この、謎の30年間の間だと思われる出来事を記述します。保科正利のことではありません。養子にいった保科易正のことです。前述していますが、もう一度引用します。
・・・太郎市易次没後は、子金太郎が幼少のため、叔父易正が後見人として管理、金太郎易次が成人後も返却しないため、金太郎易次は抗争を避けて祖先の地の三河で浪人、伊奈熊蔵易次と称した・・・

保科易正は、保科の残党を引き連れて、熊蔵家に居候します。表面上は、兄熊蔵易次の幼少の嫡子金太郎の後見役としてです。数年経って、金太郎が元服しても、一族郎党を引き連れているため、熊蔵家を離れれば、浪々の身となるだけで悲惨な運命が待ち受けます。それで、金太郎易次の方が熊蔵家を離れることになります。熊蔵家が歴史的に再登場しないところを見ると、易正の主導で、熊蔵家の一族郎党が保科家に同化された可能性が浮かんできます。ここには保科正利の影が完全に消えて、保科正則が浮かび上がってきます。保科正則は、一体誰の子なのでしょうか。正利の子と易正の子の両方が、可能性としてありそうです。
荒川易氏の子息の兄弟が養子に出た時を、通常の婿養子と考えるなら、成人になってからで、年代と時代の辻褄は合いそうです。保科正則を易正の子供とした方が、年齢から見ると合理的で整合性があります。正則を保科正利の子として、若穂保科を正利と正則が一緒に脱出したとすれば、生年120歳を越えてしまいます。そのように記述してある歴史書は、一体何なんでしょうか。相変わらす、この部分の疑問は残ったままです。

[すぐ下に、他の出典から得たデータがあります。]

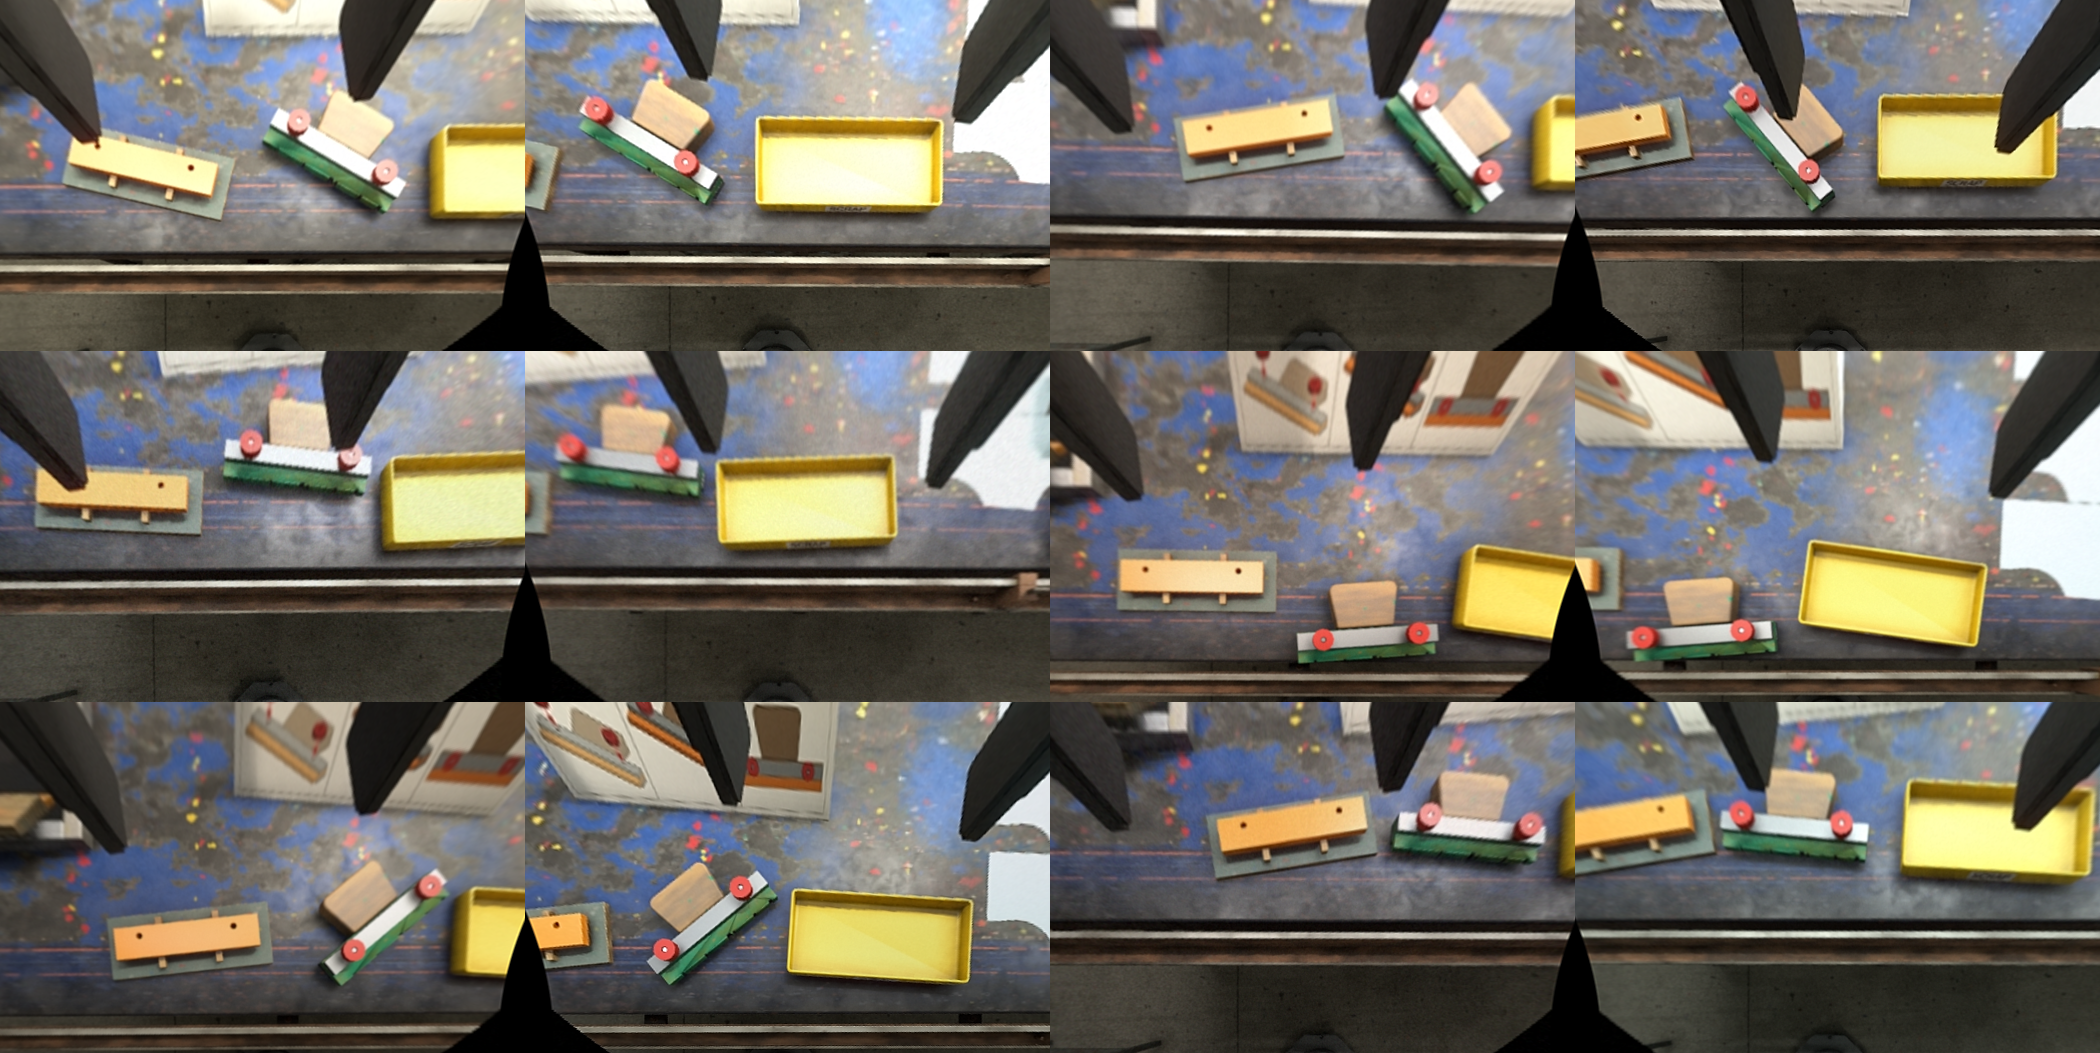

以上のことを前提として、逆に荒川易氏が、信濃のどの辺りに赴任したかは、ある程度地域が限定できそうです。保科家や熊蔵家と意思疎通の関係が可能な地域で、仲介があるとすれば諏訪神党か小笠原家ということになり、立場はやはり、荘園の荘官あたりが、妥当と思われます。先述した、伊那と近府の春近荘園か、豊丘村にも荘園があったようで、この辺りかと思います。荒川家の末裔が伊那に拘って苗字を変えたところを見ると、伊那の荘園の方が・・・とも思います。

以上が、結城陣番帳をたまたま読み、熊蔵という豪族を発見して、以前に不明だったところを組み替えて、書き直したものです。

保科正俊は、隠居した晩年に、大日方家に入り浸っていたようです。正俊の娘の嫁入り先でもあるから、とも思っていたが、孫の正光に嫡子ができない時、まだ家光の弟の正之を養子に迎える前に、この大日向より”小源太”を跡目相続予定で養子に迎えています。かなりこだわりを感じます。・・・その時は何故なのだろうと思っていましたが、大日向の生坂村は、高家熊倉より、犀川を下って、直ぐそこです。・・・・・深読みでしょうが、気になります。